Citigroup cryptocurrency

Citigroup May Be Preparing a New Crypto Investment Vehicle

Sep 10, 2018, 7:49PM
1 min, 57 sec READ

Citigroup may be preparing a new crypto investment vehicle called "Digital Asset Receipts", which permit indirect ownership of cryptocurrencies.

News has emerged that Citigroup, the multinational investment bank, is developing a new custodial service for investment in cryptocurrencies. The rumour stems from an insider who has knowledge of the plans. 

The mechanism, called Digital Assets Receipts, will allow Citigroup to offer investors the ability to trade cryptocurrencies like Bitcoin without directly owning any. It would be functionally similar to American Depository Receipts, which are certificates that correlate to a number of shares in a non-US company that is deposited in an overseas bank. 

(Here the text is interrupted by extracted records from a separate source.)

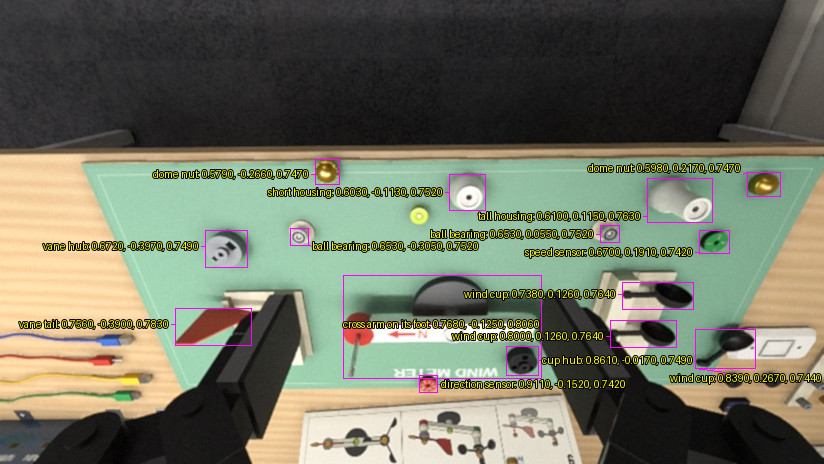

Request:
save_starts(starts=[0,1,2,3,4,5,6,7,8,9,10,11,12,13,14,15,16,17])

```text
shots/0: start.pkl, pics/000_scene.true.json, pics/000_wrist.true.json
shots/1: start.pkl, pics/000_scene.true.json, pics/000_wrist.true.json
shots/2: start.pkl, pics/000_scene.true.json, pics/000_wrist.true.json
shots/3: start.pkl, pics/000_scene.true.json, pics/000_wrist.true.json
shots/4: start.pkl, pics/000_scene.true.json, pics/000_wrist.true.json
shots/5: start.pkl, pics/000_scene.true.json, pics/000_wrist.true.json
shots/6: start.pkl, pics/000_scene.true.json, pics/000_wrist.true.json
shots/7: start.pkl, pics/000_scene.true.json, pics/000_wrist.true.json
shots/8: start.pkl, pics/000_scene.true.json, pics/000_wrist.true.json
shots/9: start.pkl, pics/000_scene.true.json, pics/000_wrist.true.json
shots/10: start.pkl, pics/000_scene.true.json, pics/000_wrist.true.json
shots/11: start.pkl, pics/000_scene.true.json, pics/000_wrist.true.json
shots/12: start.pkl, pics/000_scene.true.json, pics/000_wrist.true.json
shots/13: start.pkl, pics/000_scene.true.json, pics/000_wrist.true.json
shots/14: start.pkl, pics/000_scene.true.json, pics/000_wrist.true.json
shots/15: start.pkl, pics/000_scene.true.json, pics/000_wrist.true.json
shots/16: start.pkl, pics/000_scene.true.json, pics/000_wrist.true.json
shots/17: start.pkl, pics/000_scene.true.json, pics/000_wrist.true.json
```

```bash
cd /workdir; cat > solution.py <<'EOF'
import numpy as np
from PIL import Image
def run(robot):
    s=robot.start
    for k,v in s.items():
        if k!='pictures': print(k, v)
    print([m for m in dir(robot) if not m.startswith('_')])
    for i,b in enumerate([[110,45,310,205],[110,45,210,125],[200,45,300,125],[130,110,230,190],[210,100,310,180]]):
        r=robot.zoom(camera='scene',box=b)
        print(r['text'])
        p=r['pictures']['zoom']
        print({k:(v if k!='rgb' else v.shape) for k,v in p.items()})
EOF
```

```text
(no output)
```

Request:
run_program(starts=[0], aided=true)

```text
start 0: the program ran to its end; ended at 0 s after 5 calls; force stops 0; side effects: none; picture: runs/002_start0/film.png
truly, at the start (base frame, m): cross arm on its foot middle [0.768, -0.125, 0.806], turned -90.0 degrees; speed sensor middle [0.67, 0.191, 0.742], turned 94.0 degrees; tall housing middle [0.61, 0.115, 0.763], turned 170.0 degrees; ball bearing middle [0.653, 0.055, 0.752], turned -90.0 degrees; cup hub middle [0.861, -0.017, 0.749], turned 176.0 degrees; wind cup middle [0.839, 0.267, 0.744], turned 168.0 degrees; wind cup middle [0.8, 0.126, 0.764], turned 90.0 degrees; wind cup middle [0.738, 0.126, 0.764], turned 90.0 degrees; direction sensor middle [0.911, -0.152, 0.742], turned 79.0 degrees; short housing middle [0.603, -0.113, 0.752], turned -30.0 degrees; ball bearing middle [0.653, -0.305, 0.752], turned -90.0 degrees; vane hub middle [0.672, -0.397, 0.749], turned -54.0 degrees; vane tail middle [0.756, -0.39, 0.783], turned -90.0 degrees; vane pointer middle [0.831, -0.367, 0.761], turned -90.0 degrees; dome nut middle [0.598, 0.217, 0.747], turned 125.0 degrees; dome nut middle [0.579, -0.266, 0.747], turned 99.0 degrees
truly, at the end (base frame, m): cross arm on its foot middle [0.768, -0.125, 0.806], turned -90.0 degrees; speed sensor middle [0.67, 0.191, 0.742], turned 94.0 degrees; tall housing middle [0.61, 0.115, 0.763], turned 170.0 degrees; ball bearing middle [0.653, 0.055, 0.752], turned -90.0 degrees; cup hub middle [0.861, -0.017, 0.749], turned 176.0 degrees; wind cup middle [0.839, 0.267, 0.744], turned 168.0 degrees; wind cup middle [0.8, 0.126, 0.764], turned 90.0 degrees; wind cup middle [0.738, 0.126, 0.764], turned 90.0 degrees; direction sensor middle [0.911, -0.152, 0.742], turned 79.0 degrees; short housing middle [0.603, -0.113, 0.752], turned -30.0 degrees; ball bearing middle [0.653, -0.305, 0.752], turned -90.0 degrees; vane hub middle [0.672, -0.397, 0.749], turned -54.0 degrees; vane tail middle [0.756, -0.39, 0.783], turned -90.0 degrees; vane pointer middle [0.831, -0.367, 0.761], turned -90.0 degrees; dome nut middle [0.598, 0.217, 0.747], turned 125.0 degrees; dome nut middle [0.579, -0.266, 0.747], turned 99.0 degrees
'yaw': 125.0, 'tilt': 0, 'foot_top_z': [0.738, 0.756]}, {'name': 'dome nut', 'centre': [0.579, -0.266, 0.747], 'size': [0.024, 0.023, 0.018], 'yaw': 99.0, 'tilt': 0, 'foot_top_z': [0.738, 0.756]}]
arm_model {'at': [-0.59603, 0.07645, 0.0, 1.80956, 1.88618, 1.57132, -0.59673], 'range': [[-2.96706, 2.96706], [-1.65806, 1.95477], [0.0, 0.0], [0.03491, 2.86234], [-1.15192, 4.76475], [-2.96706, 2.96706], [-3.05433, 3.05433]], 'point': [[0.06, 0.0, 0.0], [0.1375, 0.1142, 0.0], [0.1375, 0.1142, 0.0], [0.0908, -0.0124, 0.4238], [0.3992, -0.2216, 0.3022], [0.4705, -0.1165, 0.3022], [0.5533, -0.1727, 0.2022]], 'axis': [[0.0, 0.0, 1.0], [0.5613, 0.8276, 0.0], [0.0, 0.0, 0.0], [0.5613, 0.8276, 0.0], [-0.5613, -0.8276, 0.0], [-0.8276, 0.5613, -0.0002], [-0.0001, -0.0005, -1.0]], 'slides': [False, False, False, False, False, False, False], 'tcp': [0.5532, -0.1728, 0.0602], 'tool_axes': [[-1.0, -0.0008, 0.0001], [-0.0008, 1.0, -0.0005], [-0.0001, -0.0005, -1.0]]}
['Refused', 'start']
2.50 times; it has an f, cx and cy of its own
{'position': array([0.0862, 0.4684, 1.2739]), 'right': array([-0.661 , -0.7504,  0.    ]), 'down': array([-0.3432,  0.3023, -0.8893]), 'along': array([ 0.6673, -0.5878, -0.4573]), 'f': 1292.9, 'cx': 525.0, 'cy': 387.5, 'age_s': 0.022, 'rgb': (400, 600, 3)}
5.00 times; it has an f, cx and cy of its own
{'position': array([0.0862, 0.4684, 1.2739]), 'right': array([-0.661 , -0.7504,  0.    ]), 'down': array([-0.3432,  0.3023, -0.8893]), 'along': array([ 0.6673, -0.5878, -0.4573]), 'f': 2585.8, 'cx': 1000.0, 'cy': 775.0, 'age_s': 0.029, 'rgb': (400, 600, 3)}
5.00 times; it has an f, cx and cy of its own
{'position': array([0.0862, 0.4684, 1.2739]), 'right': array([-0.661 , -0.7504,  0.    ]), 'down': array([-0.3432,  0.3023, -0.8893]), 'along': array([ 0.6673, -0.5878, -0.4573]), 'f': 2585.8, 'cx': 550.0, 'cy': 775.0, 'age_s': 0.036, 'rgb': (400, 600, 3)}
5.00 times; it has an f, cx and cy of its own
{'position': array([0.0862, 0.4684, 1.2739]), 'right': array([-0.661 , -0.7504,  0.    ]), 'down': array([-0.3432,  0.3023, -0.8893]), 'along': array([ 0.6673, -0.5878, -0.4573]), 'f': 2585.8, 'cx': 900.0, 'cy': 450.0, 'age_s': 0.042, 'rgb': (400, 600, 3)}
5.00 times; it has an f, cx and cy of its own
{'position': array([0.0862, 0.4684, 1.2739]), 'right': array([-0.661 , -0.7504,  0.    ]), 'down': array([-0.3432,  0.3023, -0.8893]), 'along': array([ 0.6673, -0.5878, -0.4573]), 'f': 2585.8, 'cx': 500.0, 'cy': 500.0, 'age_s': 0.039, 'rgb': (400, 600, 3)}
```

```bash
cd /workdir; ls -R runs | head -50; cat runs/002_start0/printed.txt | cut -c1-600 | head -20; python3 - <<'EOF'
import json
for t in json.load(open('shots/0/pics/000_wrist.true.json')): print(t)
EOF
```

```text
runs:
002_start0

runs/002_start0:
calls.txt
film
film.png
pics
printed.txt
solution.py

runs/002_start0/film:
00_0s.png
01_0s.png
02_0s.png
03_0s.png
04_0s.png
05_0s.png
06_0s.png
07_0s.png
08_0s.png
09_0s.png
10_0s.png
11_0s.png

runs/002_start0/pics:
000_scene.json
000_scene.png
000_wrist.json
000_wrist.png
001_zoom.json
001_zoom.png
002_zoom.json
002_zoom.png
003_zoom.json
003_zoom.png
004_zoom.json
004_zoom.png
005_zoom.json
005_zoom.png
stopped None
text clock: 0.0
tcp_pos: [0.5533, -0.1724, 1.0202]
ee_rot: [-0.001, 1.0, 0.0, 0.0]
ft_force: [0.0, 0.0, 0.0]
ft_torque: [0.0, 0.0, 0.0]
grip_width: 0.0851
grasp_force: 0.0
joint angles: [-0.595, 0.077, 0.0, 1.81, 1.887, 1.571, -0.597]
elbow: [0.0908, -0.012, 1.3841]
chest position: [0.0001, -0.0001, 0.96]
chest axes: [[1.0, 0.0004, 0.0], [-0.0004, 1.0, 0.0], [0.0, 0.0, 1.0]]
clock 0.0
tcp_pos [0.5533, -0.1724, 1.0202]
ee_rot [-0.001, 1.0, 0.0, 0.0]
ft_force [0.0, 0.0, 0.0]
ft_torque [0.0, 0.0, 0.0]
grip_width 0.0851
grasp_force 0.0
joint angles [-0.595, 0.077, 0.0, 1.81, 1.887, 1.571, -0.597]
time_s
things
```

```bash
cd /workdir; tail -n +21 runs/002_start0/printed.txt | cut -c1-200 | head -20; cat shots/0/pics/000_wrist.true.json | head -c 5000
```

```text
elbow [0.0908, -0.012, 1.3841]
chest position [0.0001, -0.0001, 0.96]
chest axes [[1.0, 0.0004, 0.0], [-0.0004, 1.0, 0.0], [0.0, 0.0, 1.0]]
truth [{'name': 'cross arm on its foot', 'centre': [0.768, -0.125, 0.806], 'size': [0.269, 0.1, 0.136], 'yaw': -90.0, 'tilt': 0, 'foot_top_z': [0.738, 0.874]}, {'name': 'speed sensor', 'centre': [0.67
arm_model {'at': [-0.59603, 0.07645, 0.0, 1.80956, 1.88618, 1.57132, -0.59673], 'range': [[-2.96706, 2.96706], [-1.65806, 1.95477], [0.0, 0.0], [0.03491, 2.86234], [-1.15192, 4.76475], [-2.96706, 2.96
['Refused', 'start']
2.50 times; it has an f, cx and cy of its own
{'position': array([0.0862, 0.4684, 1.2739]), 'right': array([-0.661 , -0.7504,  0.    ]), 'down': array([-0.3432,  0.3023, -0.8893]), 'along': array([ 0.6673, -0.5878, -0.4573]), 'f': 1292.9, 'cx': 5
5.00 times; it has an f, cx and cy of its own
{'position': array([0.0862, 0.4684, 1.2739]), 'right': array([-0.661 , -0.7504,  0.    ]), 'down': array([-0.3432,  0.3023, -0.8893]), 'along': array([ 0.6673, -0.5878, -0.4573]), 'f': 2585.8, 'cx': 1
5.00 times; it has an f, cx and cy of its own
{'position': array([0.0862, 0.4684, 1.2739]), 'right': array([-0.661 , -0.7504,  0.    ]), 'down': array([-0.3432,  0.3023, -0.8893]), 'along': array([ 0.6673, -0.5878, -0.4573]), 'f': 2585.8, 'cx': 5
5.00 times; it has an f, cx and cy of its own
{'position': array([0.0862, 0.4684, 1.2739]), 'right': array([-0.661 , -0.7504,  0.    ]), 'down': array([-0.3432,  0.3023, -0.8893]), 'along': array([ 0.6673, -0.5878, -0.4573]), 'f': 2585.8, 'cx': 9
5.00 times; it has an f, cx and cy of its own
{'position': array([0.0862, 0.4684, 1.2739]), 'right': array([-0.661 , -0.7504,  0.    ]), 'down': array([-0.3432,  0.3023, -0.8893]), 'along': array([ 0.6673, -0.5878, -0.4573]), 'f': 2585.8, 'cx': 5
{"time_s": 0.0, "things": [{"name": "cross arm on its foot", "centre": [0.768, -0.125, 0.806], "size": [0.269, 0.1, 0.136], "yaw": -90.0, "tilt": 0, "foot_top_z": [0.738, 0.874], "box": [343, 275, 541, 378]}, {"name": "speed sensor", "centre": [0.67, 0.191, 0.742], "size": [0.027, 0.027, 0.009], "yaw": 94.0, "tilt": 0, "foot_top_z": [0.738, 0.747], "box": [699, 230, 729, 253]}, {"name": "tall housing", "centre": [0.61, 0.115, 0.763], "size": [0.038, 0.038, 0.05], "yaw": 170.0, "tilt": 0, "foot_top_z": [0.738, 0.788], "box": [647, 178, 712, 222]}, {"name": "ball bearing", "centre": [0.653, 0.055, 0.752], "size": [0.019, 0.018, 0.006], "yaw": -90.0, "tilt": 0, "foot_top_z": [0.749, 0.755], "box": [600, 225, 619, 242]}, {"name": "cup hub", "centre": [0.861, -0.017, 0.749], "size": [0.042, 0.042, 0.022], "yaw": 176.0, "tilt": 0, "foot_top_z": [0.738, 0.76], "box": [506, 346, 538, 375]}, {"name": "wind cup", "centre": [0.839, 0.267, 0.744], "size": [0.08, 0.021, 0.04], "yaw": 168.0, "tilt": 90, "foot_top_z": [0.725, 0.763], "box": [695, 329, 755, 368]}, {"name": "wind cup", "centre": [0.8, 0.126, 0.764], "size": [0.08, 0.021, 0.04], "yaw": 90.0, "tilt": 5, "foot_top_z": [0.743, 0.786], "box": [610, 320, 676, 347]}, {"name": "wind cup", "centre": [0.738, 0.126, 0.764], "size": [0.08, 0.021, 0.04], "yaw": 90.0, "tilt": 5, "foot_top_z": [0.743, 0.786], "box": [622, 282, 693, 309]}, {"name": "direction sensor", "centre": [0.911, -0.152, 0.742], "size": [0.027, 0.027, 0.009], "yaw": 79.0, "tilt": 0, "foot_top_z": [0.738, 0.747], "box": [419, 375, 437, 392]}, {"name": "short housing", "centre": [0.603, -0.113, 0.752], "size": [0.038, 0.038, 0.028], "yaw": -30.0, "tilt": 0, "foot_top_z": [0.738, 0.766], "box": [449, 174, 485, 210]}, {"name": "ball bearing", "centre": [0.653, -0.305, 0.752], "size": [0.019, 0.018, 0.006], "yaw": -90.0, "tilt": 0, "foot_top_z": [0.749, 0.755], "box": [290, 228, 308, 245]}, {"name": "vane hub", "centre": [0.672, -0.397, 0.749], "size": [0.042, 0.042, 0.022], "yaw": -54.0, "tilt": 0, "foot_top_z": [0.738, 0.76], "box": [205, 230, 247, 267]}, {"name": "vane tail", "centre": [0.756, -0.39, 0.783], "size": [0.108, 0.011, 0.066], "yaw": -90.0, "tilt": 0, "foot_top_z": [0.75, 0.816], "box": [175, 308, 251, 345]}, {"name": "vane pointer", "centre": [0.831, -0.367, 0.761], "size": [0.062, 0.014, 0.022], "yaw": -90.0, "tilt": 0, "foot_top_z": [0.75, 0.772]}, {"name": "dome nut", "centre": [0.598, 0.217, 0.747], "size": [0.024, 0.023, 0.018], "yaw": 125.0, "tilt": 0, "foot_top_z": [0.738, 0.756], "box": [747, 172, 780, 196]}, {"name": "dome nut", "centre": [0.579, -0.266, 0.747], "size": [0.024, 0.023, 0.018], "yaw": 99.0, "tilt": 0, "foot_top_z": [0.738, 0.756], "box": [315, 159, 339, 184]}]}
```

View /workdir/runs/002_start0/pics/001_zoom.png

This procedure would fall within the existing regulatory framework, which gives Citigroup the potential to make inroads at an institutional level. The SEC has not approached cryptocurrencies with any leniency of late, recently suspending two cryptocurrency related exchange investment vehicles by Swedish company XBT Provider AB. The board cited “confusion among market participants” as a primary reason, explaining that such confusion could harm investors. 

Citigroup may be establishing a novel approach to crypto trading, but Citi analyst Josh Levin cautions against too much wishful thinking with respect to the new opportunities. As reported by TheStreet, Levin wrote to clients saying that,

Our broad conclusion based on the empirical evidence to date is that investors should keep an open mind but treat more heated near-term crypto/blockchain predictions with a healthy skepticism.

Institutional Investment on Its Way?

Citigroup is one of America’s Big Four Banks, and one of the most influential financial institutions in the world. Should this rumor be true, it would should that established financial institutions are actively interested in digital assets despite the bearish sentiment that has grown in the past few months. 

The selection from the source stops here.